Healthcare Technology Featured Article

July 12, 2013

Leveraging HIT to Improve Specialty Medication Processes


Specialty medications help extend the life expectancy of millions of patients and improve the quality of life for millions more. Despite their value and growing use, they are expensive for payers, patients and society alike. As a result, stakeholders are looking for ways to make specialty medications more affordable and accessible to those patients who need them. One possibility is to leverage health information technology (health IT) to reduce the costly administrative overhead associated with the antiquated phone, paper and fax-based processes still dominating specialty medication prescribing. The time is right to plan for the future and get the ball rolling.

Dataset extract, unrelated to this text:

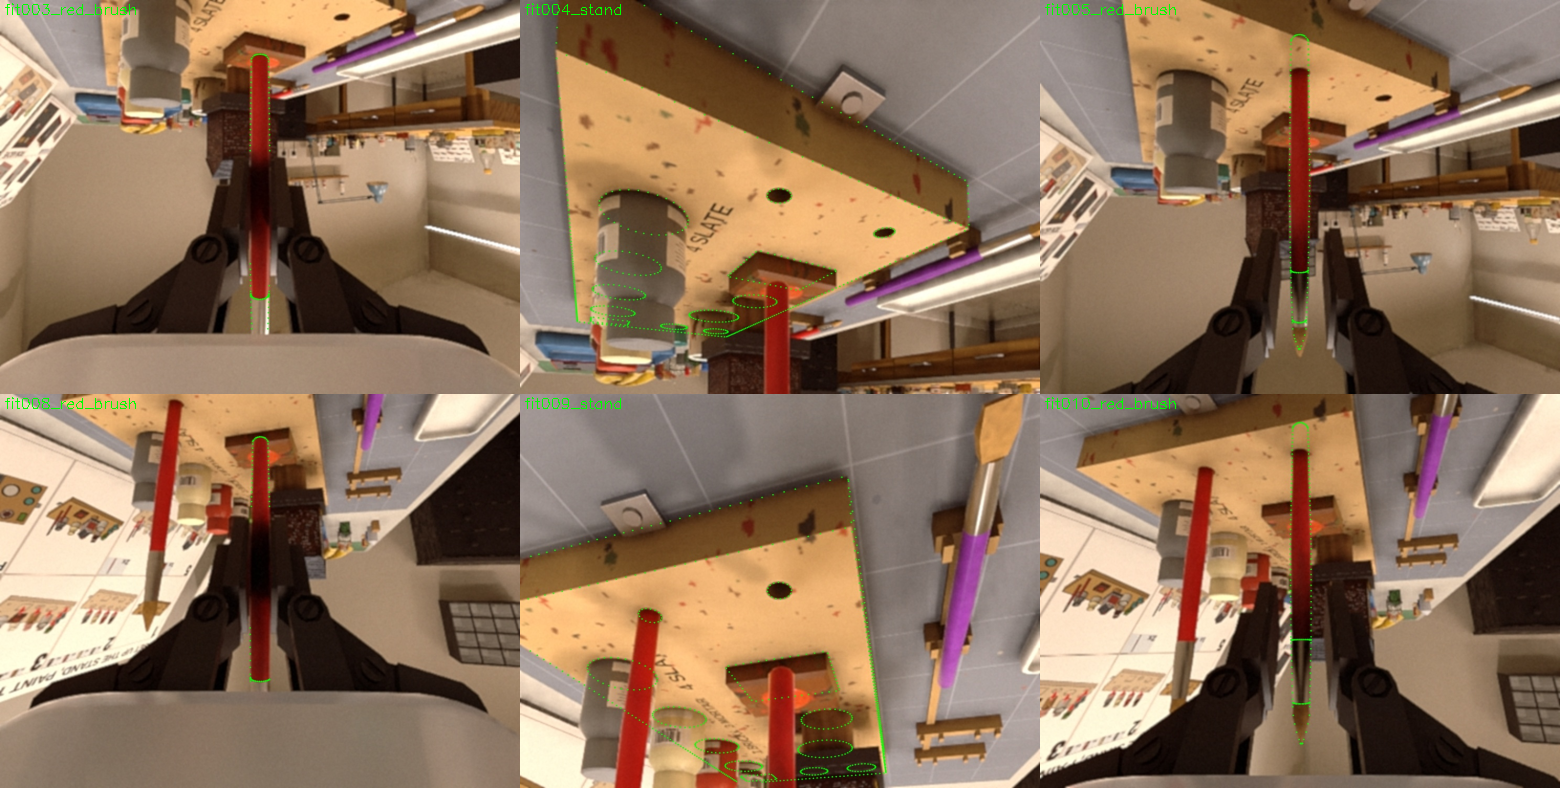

Arguably, the aspect of specialty drugs that garners the most attention is their cost. While the sticker price varies, specialty medications are often priced at more than $2,000 per month per patient. Many cost much more, and the most expensive specialty drugs run between $100,000 and $750,000 annually. 


Image via Shutterstock

Specialty medications represent the fastest growing segment among healthcare expenditures. According to Express Scripts, outlays are expected to jump nearly 70 percent by 2015 due to numerous factors, including the rising number of patients taking these drugs for chronic illness and our aging population. In addition, many new specialty drugs are expected to be approved for such conditions as cancer, multiple sclerosis, hepatitis C and rheumatoid arthritis, which also will contribute to the expected rise in expenditures for specialty medications and their utilization.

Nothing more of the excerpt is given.